Concepedia

TLDR

High‑resolution global climate modeling can simultaneously capture planetary‑scale modes and small‑scale regional or extreme features and their interactions. The paper presents a new state‑of‑the‑art high‑resolution Community Earth System Model simulation designed to achieve these capabilities. The simulation used a 0.25° atmospheric grid and 0.1° ocean grid over 100 present‑day years, with single‑component and standard‑resolution coupled runs for comparison, and ran on 23,404 cores costing 250 k processor‑hours per simulated year, producing about two simulated years per day on Yellowstone.
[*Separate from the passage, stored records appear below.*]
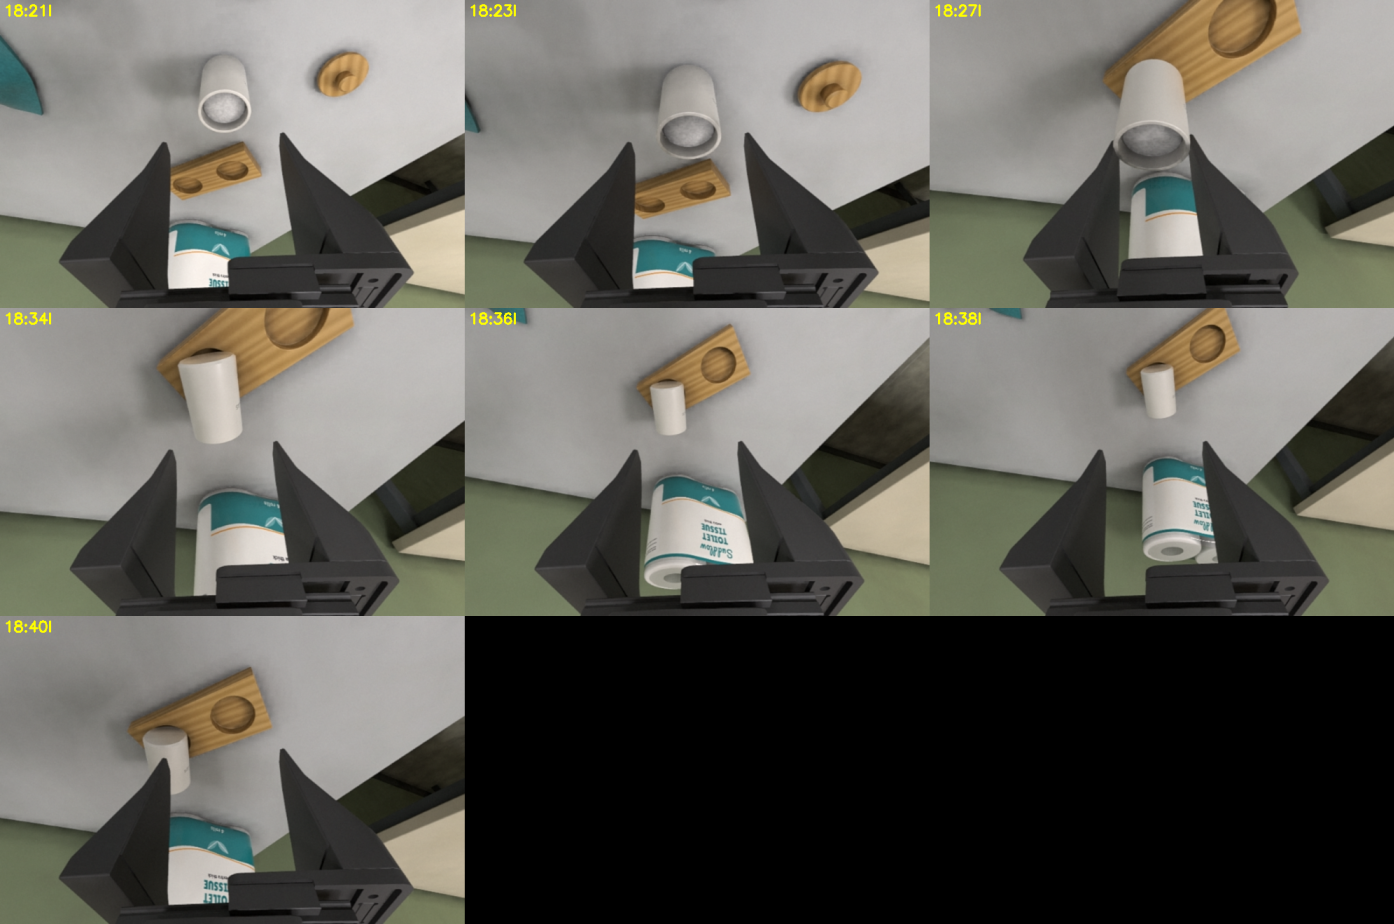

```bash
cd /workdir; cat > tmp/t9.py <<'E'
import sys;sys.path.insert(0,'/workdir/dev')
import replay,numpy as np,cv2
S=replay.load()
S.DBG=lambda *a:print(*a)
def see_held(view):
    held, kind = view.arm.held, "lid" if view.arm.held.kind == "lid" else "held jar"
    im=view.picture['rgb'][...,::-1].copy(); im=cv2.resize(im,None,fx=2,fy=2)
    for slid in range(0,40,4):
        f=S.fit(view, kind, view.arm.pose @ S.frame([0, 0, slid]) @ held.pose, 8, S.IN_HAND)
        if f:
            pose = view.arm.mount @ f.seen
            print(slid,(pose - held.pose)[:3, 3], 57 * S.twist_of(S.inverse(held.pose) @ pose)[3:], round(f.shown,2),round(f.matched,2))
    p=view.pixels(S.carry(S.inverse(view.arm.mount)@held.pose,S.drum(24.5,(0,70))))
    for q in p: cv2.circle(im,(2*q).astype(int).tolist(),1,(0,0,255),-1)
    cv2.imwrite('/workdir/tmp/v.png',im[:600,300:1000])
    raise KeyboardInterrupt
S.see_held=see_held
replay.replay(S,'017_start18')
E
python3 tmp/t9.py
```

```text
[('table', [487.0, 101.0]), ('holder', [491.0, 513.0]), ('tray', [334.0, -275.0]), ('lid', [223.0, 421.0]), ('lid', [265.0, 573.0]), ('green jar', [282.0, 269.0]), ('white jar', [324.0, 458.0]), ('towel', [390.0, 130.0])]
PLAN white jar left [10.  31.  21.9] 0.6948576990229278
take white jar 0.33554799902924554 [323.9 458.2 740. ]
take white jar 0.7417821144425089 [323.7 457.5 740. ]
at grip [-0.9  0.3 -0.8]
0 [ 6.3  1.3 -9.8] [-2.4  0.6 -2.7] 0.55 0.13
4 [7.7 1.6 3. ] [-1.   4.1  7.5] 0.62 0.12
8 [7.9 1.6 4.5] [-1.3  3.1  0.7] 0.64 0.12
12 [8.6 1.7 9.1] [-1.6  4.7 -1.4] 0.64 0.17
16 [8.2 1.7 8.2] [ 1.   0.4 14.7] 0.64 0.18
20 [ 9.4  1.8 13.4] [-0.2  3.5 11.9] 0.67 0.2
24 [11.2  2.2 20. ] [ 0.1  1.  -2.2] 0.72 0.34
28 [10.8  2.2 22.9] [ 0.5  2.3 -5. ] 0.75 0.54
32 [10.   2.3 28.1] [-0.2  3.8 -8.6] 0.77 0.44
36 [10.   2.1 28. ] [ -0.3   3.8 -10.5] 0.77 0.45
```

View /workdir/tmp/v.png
The high‑resolution run accurately reproduced equatorial Pacific SST and ENSO variability, reduced tropical and southern Atlantic SST bias, and resolved small‑scale features such as air‑sea interaction over frontal zones, mesoscale systems from the Rockies, and tropical cyclones.

Abstract

Abstract High‐resolution global climate modeling holds the promise of capturing planetary‐scale climate modes and small‐scale (regional and sometimes extreme) features simultaneously, including their mutual interaction. This paper discusses a new state‐of‐the‐art high‐resolution Community Earth System Model (CESM) simulation that was performed with these goals in mind. The atmospheric component was at 0.25° grid spacing, and ocean component at 0.1°. One hundred years of “present‐day” simulation were completed. Major results were that annual mean sea surface temperature (SST) in the equatorial Pacific and El‐Niño Southern Oscillation variability were well simulated compared to standard resolution models. Tropical and southern Atlantic SST also had much reduced bias compared to previous versions of the model. In addition, the high resolution of the model enabled small‐scale features of the climate system to be represented, such as air‐sea interaction over ocean frontal zones, mesoscale systems generated by the Rockies, and Tropical Cyclones. Associated single component runs and standard resolution coupled runs are used to help attribute the strengths and weaknesses of the fully coupled run. The high‐resolution run employed 23,404 cores, costing 250 thousand processor‐hours per simulated year and made about two simulated years per day on the NCAR‐Wyoming supercomputer “Yellowstone.”